# Kinematic problem

1. Mar 18, 2012

### HWGXX7

Hello,

I'am doing some selfstudy to aqcuire more experience with mechanics. I got a geat book I'am currently reading. But got stuck in a question I can't answer...

I hope you guys can get me on the good track, just need an approach to tackle te problem. Did already solve problems,but this one seems odd to me...So I wait for good tips.

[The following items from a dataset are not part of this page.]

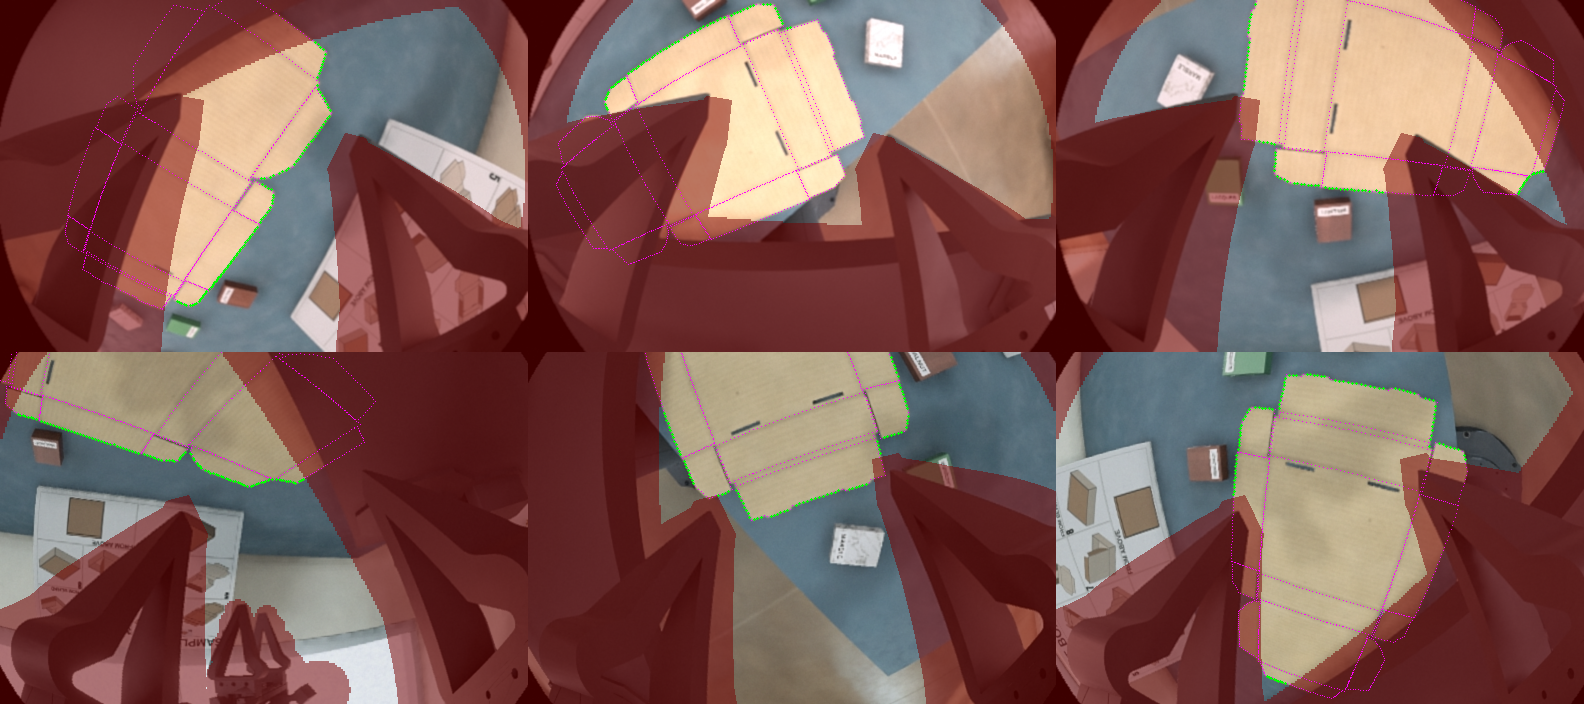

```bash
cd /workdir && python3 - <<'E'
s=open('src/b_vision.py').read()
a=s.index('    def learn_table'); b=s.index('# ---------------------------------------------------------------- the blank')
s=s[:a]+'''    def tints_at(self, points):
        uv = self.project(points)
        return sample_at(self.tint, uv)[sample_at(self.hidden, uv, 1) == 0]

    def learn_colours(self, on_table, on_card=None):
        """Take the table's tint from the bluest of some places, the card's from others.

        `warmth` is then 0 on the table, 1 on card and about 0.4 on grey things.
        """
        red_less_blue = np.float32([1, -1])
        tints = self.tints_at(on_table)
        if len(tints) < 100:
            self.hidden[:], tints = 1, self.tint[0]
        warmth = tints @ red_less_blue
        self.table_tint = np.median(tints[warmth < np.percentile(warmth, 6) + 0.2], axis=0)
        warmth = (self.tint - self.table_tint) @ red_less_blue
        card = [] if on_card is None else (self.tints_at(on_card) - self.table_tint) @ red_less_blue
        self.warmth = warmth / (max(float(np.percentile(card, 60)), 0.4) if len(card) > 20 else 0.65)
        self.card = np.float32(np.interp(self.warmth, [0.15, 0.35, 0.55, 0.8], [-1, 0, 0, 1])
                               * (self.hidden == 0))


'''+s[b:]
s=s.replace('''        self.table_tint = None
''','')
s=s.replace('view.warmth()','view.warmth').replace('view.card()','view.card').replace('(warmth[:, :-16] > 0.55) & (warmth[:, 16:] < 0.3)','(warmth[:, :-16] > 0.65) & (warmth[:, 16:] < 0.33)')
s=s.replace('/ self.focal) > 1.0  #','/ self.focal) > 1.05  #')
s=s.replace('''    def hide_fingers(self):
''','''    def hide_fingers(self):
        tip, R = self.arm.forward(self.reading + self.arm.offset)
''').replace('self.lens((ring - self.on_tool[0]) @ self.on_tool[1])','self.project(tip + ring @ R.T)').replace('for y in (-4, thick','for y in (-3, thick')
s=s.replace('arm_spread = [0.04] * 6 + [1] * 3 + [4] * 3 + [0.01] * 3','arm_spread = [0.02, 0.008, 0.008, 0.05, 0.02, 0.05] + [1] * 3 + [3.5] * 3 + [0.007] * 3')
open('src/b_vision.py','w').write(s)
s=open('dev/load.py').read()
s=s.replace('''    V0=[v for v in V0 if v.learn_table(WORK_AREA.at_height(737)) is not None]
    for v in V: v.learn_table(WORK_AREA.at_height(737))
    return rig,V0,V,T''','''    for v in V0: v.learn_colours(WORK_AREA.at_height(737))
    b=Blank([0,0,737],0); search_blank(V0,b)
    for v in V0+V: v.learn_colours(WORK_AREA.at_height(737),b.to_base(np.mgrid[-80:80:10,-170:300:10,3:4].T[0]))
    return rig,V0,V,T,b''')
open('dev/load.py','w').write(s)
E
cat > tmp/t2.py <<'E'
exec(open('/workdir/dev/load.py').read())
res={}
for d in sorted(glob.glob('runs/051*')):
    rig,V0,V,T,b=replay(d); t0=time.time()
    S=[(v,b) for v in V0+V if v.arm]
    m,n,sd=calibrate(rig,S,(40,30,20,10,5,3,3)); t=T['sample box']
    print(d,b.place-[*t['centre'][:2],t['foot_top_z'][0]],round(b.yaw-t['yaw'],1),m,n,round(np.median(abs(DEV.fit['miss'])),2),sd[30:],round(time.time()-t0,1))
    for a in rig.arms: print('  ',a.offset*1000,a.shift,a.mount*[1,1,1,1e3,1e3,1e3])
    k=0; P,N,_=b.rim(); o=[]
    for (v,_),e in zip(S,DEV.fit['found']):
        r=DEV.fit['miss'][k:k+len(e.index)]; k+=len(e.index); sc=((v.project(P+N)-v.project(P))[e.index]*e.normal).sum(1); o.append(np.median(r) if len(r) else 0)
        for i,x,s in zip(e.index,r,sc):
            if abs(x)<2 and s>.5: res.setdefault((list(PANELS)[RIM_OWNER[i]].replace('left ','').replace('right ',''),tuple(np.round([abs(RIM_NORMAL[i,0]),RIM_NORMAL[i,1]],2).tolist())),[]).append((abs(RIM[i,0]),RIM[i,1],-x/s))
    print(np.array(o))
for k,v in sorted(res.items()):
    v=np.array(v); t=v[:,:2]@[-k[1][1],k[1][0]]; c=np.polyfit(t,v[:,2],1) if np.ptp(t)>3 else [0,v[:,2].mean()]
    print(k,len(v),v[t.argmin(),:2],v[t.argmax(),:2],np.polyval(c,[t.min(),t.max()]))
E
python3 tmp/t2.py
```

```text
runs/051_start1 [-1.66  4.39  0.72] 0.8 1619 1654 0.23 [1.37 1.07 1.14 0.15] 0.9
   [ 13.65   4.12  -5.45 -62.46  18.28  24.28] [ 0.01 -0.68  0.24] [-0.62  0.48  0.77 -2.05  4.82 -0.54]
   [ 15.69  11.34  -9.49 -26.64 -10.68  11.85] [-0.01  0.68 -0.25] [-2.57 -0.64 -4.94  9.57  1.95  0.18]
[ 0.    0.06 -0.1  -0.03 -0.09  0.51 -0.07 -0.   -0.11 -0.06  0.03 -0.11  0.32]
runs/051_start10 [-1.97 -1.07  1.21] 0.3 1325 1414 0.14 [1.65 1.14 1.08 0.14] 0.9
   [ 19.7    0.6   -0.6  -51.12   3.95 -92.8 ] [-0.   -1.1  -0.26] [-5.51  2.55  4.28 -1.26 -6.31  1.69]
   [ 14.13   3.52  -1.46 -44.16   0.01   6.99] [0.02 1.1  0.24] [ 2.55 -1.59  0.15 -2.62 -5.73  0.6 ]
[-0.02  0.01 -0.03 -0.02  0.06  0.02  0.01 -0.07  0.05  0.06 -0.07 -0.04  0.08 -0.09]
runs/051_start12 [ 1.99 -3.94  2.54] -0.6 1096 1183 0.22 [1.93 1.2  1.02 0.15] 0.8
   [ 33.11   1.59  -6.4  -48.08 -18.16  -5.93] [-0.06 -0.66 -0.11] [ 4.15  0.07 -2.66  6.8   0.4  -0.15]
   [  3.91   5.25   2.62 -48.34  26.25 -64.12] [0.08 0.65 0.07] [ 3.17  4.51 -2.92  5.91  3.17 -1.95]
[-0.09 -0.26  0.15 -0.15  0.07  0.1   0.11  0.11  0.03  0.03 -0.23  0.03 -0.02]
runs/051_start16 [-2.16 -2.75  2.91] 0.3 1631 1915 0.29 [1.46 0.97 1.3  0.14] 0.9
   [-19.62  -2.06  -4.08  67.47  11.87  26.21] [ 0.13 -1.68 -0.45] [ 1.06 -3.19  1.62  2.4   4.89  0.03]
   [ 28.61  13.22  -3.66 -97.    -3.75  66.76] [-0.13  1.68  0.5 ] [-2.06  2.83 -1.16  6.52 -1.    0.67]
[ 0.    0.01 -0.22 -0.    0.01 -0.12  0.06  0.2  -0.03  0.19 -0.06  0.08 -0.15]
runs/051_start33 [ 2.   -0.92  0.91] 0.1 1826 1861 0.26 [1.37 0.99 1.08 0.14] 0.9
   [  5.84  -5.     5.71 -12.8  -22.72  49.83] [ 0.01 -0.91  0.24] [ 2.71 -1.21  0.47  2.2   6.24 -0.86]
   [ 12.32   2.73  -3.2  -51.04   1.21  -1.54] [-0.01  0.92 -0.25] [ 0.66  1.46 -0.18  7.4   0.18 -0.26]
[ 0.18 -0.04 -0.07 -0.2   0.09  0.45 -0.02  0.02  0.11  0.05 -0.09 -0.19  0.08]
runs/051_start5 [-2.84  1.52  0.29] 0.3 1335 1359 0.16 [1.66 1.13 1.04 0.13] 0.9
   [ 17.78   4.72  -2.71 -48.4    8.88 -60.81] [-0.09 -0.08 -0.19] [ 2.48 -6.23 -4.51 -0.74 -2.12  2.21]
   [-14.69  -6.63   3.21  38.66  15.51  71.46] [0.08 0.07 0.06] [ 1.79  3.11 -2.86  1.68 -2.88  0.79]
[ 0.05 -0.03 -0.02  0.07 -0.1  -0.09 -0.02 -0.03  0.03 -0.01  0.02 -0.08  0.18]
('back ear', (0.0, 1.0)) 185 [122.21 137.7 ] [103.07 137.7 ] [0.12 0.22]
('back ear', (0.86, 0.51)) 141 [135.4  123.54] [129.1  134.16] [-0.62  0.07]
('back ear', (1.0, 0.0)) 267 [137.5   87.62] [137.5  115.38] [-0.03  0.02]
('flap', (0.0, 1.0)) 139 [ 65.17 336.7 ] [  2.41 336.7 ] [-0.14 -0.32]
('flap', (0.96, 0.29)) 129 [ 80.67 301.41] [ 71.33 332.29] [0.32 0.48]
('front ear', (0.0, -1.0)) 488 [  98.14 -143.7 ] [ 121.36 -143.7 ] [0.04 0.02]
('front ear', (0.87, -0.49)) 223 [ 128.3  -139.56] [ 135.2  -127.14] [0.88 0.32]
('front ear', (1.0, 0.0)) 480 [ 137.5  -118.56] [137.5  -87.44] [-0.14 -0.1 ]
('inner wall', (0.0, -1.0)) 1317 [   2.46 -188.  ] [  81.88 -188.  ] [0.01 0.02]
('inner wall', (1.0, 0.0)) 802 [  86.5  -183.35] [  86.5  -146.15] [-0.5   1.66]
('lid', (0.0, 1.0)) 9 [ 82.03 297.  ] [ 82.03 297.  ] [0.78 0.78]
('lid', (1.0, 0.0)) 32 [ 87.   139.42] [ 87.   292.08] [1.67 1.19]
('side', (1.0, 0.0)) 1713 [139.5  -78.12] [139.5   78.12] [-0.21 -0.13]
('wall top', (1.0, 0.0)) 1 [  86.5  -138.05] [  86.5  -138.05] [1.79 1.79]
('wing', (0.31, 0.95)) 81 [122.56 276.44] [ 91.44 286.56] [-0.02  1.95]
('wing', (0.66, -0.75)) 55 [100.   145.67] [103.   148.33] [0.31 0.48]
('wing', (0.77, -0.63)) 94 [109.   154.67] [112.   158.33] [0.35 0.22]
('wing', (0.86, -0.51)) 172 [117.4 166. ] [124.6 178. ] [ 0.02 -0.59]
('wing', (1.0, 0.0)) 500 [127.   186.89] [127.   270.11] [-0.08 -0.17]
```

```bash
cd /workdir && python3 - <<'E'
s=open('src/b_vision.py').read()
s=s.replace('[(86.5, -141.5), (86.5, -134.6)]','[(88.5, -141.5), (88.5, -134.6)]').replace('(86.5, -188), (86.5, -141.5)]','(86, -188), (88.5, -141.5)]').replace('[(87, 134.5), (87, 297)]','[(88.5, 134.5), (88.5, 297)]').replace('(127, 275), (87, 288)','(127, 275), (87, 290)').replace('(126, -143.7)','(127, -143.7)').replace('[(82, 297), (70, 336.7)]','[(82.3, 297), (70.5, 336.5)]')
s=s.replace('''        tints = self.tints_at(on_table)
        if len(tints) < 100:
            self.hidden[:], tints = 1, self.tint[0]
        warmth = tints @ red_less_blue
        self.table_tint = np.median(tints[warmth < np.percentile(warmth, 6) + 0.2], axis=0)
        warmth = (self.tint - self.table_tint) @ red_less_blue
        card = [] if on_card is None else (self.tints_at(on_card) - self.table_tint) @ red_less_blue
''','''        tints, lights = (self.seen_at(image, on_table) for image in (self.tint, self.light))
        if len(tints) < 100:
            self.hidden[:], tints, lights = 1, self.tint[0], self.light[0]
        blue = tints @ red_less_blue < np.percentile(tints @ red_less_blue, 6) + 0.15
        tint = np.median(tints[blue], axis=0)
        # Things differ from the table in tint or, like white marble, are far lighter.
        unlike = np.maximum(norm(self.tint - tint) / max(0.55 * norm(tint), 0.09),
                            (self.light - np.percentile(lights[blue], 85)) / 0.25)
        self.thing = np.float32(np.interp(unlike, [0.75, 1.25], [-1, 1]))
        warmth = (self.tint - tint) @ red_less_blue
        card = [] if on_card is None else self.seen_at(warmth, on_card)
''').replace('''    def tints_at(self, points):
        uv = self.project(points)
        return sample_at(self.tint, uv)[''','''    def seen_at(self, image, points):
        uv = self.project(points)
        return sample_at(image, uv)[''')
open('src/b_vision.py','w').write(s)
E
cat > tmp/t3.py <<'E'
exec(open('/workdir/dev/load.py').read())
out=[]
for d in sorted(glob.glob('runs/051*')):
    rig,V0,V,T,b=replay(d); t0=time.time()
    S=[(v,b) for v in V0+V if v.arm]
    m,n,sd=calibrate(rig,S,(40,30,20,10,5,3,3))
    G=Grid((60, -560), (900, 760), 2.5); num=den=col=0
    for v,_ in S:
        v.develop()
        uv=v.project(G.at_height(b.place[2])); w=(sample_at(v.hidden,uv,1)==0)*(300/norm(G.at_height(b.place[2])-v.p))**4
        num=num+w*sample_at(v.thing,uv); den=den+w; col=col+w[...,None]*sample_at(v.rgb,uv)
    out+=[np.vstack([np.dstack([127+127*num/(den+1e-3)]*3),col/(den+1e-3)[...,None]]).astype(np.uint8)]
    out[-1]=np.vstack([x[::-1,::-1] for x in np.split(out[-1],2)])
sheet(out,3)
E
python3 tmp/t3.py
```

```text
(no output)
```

Thank you.

2. Mar 18, 2012

### jehan60188

you have an initial velocity/position 200*10^3, 600
you know that deceleration is constant
you have a final velocity/position 50e3, 586

find the time it takes to go 14 feet with constant deceleration from 200e3 to 50e3

then, at 30 meters, he decelerates again, to zero m/s
so find that time, and sum them up

3. Mar 19, 2012

### HWGXX7

$$a=constant, v(t)=-a.t+v_{0}, x(t)=-a\frac{t^{2}}{2}+v_{0}.t+x_{0}$$
Initial conditions:
$$v_{0}=55.56 m/s$$
$$x_{0}=0 m$$
Situation after $$t_{1} sec.$$:
$$v(t_{1})=13.89 m/s$$
$$x_(t_{1})=14 m$$

Rewrite equations:
$$-a.t_{1}=13.89-55.56=-41.67 m/s$$
$$14=(-41.67).\frac{t_{1}}{2}+55.56.t_{1}=(-20.84+55.56).t_{1}$$

Solution:
$$t_{1}=0.4032 sec.$$
This answer is the input to the velocity equation to get the constant decceleration, wich is $$103.3m/s^{2}$$

Travel time to reach the 30m position: $$\frac{556m}{13.89 m/s} = 40.03 s$$

Total travel time so far: $$40.43 s$$
The decceleration time tot reach ground level can be get with the same procedure.
Total travel time: $$44.73 s$$

Thank for the good help, relative easy problem actually.